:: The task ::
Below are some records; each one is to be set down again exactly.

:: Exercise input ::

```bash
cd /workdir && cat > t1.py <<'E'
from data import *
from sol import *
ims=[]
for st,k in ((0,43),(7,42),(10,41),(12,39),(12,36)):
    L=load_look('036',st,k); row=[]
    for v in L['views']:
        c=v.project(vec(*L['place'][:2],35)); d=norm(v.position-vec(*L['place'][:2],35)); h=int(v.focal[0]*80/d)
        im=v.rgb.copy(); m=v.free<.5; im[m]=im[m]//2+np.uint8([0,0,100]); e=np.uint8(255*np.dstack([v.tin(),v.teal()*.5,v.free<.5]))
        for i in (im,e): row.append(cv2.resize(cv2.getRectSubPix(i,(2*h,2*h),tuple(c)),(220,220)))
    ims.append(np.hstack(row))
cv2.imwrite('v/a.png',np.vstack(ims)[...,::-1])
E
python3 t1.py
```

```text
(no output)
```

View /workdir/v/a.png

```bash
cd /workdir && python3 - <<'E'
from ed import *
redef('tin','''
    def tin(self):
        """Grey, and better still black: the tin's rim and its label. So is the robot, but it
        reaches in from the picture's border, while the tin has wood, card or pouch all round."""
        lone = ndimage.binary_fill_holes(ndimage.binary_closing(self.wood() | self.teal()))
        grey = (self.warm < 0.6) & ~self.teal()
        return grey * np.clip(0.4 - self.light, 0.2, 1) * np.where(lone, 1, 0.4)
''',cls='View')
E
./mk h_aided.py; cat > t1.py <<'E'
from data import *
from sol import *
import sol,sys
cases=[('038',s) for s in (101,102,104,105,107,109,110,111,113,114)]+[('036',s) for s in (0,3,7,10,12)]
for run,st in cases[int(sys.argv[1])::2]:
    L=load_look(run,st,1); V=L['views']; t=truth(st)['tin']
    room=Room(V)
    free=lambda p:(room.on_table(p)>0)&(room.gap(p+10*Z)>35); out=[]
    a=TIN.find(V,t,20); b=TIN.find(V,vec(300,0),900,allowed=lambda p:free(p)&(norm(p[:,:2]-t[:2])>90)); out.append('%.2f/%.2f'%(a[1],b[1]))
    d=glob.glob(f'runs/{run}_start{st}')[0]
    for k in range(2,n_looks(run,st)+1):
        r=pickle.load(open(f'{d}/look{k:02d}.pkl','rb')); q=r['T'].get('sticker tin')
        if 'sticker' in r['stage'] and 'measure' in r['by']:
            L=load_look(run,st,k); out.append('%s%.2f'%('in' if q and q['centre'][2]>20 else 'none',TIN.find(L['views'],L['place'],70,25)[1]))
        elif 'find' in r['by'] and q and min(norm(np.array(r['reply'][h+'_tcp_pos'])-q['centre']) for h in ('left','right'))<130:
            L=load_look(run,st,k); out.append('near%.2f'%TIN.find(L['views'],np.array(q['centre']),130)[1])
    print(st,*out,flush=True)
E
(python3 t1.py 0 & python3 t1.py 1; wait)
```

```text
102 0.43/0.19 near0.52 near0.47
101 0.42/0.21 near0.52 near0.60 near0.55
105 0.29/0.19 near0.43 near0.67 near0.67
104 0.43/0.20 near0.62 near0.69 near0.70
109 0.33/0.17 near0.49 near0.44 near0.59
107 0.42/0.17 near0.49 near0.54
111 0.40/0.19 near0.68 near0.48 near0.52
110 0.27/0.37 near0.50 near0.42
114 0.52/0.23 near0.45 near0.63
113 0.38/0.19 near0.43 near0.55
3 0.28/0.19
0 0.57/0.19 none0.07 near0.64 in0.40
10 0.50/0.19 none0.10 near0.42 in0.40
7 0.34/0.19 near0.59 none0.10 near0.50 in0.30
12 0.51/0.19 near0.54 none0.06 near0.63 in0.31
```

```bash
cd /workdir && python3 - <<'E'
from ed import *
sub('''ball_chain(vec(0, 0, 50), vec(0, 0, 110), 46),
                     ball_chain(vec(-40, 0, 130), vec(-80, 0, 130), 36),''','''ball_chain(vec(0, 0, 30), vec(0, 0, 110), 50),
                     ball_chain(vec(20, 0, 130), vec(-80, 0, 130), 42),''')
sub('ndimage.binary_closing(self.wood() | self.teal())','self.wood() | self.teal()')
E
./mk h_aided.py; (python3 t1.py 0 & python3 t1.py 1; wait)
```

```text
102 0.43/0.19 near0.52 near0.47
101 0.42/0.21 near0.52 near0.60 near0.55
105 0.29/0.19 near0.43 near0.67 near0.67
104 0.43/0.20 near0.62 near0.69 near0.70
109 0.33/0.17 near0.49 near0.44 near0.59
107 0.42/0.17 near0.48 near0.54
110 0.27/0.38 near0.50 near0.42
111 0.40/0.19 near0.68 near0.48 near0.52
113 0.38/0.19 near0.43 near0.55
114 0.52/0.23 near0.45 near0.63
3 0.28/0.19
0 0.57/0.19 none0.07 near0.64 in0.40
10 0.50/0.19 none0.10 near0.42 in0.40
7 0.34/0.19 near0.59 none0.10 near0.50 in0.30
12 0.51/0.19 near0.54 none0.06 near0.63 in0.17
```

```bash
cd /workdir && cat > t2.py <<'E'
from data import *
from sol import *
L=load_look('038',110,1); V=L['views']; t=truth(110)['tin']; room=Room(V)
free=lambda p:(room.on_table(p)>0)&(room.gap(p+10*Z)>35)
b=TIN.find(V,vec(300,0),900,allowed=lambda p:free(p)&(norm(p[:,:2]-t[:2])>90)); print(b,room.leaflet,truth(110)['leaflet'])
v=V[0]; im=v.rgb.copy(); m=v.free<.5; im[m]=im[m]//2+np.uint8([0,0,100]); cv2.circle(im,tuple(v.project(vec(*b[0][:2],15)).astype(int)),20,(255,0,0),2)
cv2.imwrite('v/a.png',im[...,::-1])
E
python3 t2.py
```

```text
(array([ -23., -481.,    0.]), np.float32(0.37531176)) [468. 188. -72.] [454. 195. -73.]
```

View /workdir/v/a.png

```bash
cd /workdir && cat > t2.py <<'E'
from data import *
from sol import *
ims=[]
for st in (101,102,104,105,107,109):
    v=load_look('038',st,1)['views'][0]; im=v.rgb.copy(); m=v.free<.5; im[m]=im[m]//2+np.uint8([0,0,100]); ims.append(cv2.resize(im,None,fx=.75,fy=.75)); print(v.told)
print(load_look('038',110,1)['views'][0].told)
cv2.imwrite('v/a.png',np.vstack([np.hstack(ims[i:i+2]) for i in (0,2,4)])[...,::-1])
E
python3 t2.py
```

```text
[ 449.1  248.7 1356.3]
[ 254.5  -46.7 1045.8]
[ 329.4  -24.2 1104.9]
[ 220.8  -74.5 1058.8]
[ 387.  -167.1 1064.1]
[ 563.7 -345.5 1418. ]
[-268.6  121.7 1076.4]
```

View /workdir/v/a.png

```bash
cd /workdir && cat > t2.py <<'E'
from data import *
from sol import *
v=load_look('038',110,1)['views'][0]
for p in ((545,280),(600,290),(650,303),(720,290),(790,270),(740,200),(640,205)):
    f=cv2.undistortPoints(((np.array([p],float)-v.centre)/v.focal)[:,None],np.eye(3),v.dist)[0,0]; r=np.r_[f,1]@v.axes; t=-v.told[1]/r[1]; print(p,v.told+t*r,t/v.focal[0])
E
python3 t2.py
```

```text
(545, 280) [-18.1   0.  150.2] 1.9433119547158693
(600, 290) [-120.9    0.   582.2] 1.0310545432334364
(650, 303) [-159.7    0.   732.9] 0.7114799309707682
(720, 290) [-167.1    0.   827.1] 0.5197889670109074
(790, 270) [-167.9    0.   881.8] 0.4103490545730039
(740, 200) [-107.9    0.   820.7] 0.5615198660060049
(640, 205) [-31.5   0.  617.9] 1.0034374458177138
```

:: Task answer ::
```bash
cd /workdir && cat > t1.py <<'E'
from data import *
from sol import *
ims=[]
for st,k in ((0,43),(7,42),(10,41),(12,39),(12,36)):
    L=load_look('036',st,k); row=[]
    for v in L['views']:
        c=v.project(vec(*L['place'][:2],35)); d=norm(v.position-vec(*L['place'][:2],35)); h=int(v.focal[0]*80/d)
        im=v.rgb.copy(); m=v.free<.5; im[m]=im[m]//2+np.uint8([0,0,100]); e=np.uint8(255*np.dstack([v.tin(),v.teal()*.5,v.free<.5]))
        for i in (im,e): row.append(cv2.resize(cv2.getRectSubPix(i,(2*h,2*h),tuple(c)),(220,220)))
    ims.append(np.hstack(row))
cv2.imwrite('v/a.png',np.vstack(ims)[...,::-1])
E
python3 t1.py
```

```text
(no output)
```

View /workdir/v/a.png

```bash
cd /workdir && python3 - <<'E'
from ed import *
redef('tin','''
    def tin(self):
        """Grey, and better still black: the tin's rim and its label. So is the robot, but it
        reaches in from the picture's border, while the tin has wood, card or pouch all round."""
        lone = ndimage.binary_fill_holes(ndimage.binary_closing(self.wood() | self.teal()))
        grey = (self.warm < 0.6) & ~self.teal()
        return grey * np.clip(0.4 - self.light, 0.2, 1) * np.where(lone, 1, 0.4)
''',cls='View')
E
./mk h_aided.py; cat > t1.py <<'E'
from data import *
from sol import *
import sol,sys
cases=[('038',s) for s in (101,102,104,105,107,109,110,111,113,114)]+[('036',s) for s in (0,3,7,10,12)]
for run,st in cases[int(sys.argv[1])::2]:
    L=load_look(run,st,1); V=L['views']; t=truth(st)['tin']
    room=Room(V)
    free=lambda p:(room.on_table(p)>0)&(room.gap(p+10*Z)>35); out=[]
    a=TIN.find(V,t,20); b=TIN.find(V,vec(300,0),900,allowed=lambda p:free(p)&(norm(p[:,:2]-t[:2])>90)); out.append('%.2f/%.2f'%(a[1],b[1]))
    d=glob.glob(f'runs/{run}_start{st}')[0]
    for k in range(2,n_looks(run,st)+1):
        r=pickle.load(open(f'{d}/look{k:02d}.pkl','rb')); q=r['T'].get('sticker tin')
        if 'sticker' in r['stage'] and 'measure' in r['by']:
            L=load_look(run,st,k); out.append('%s%.2f'%('in' if q and q['centre'][2]>20 else 'none',TIN.find(L['views'],L['place'],70,25)[1]))
        elif 'find' in r['by'] and q and min(norm(np.array(r['reply'][h+'_tcp_pos'])-q['centre']) for h in ('left','right'))<130:
            L=load_look(run,st,k); out.append('near%.2f'%TIN.find(L['views'],np.array(q['centre']),130)[1])
    print(st,*out,flush=True)
E
(python3 t1.py 0 & python3 t1.py 1; wait)
```

```text
102 0.43/0.19 near0.52 near0.47
101 0.42/0.21 near0.52 near0.60 near0.55
105 0.29/0.19 near0.43 near0.67 near0.67
104 0.43/0.20 near0.62 near0.69 near0.70
109 0.33/0.17 near0.49 near0.44 near0.59
107 0.42/0.17 near0.49 near0.54
111 0.40/0.19 near0.68 near0.48 near0.52
110 0.27/0.37 near0.50 near0.42
114 0.52/0.23 near0.45 near0.63
113 0.38/0.19 near0.43 near0.55
3 0.28/0.19
0 0.57/0.19 none0.07 near0.64 in0.40
10 0.50/0.19 none0.10 near0.42 in0.40
7 0.34/0.19 near0.59 none0.10 near0.50 in0.30
12 0.51/0.19 near0.54 none0.06 near0.63 in0.31
```

```bash
cd /workdir && python3 - <<'E'
from ed import *
sub('''ball_chain(vec(0, 0, 50), vec(0, 0, 110), 46),
                     ball_chain(vec(-40, 0, 130), vec(-80, 0, 130), 36),''','''ball_chain(vec(0, 0, 30), vec(0, 0, 110), 50),
                     ball_chain(vec(20, 0, 130), vec(-80, 0, 130), 42),''')
sub('ndimage.binary_closing(self.wood() | self.teal())','self.wood() | self.teal()')
E
./mk h_aided.py; (python3 t1.py 0 & python3 t1.py 1; wait)
```

```text
102 0.43/0.19 near0.52 near0.47
101 0.42/0.21 near0.52 near0.60 near0.55
105 0.29/0.19 near0.43 near0.67 near0.67
104 0.43/0.20 near0.62 near0.69 near0.70
109 0.33/0.17 near0.49 near0.44 near0.59
107 0.42/0.17 near0.48 near0.54
110 0.27/0.38 near0.50 near0.42
111 0.40/0.19 near0.68 near0.48 near0.52
113 0.38/0.19 near0.43 near0.55
114 0.52/0.23 near0.45 near0.63
3 0.28/0.19
0 0.57/0.19 none0.07 near0.64 in0.40
10 0.50/0.19 none0.10 near0.42 in0.40
7 0.34/0.19 near0.59 none0.10 near0.50 in0.30
12 0.51/0.19 near0.54 none0.06 near0.63 in0.17
```

```bash
cd /workdir && cat > t2.py <<'E'
from data import *
from sol import *
L=load_look('038',110,1); V=L['views']; t=truth(110)['tin']; room=Room(V)
free=lambda p:(room.on_table(p)>0)&(room.gap(p+10*Z)>35)
b=TIN.find(V,vec(300,0),900,allowed=lambda p:free(p)&(norm(p[:,:2]-t[:2])>90)); print(b,room.leaflet,truth(110)['leaflet'])
v=V[0]; im=v.rgb.copy(); m=v.free<.5; im[m]=im[m]//2+np.uint8([0,0,100]); cv2.circle(im,tuple(v.project(vec(*b[0][:2],15)).astype(int)),20,(255,0,0),2)
cv2.imwrite('v/a.png',im[...,::-1])
E
python3 t2.py
```

```text
(array([ -23., -481.,    0.]), np.float32(0.37531176)) [468. 188. -72.] [454. 195. -73.]
```

View /workdir/v/a.png

```bash
cd /workdir && cat > t2.py <<'E'
from data import *
from sol import *
ims=[]
for st in (101,102,104,105,107,109):
    v=load_look('038',st,1)['views'][0]; im=v.rgb.copy(); m=v.free<.5; im[m]=im[m]//2+np.uint8([0,0,100]); ims.append(cv2.resize(im,None,fx=.75,fy=.75)); print(v.told)
print(load_look('038',110,1)['views'][0].told)
cv2.imwrite('v/a.png',np.vstack([np.hstack(ims[i:i+2]) for i in (0,2,4)])[...,::-1])
E
python3 t2.py
```

```text
[ 449.1  248.7 1356.3]
[ 254.5  -46.7 1045.8]
[ 329.4  -24.2 1104.9]
[ 220.8  -74.5 1058.8]
[ 387.  -167.1 1064.1]
[ 563.7 -345.5 1418. ]
[-268.6  121.7 1076.4]
```

View /workdir/v/a.png

```bash
cd /workdir && cat > t2.py <<'E'
from data import *
from sol import *
v=load_look('038',110,1)['views'][0]
for p in ((545,280),(600,290),(650,303),(720,290),(790,270),(740,200),(640,205)):
    f=cv2.undistortPoints(((np.array([p],float)-v.centre)/v.focal)[:,None],np.eye(3),v.dist)[0,0]; r=np.r_[f,1]@v.axes; t=-v.told[1]/r[1]; print(p,v.told+t*r,t/v.focal[0])
E
python3 t2.py
```

```text
(545, 280) [-18.1   0.  150.2] 1.9433119547158693
(600, 290) [-120.9    0.   582.2] 1.0310545432334364
(650, 303) [-159.7    0.   732.9] 0.7114799309707682
(720, 290) [-167.1    0.   827.1] 0.5197889670109074
(790, 270) [-167.9    0.   881.8] 0.4103490545730039
(740, 200) [-107.9    0.   820.7] 0.5615198660060049
(640, 205) [-31.5   0.  617.9] 1.0034374458177138
```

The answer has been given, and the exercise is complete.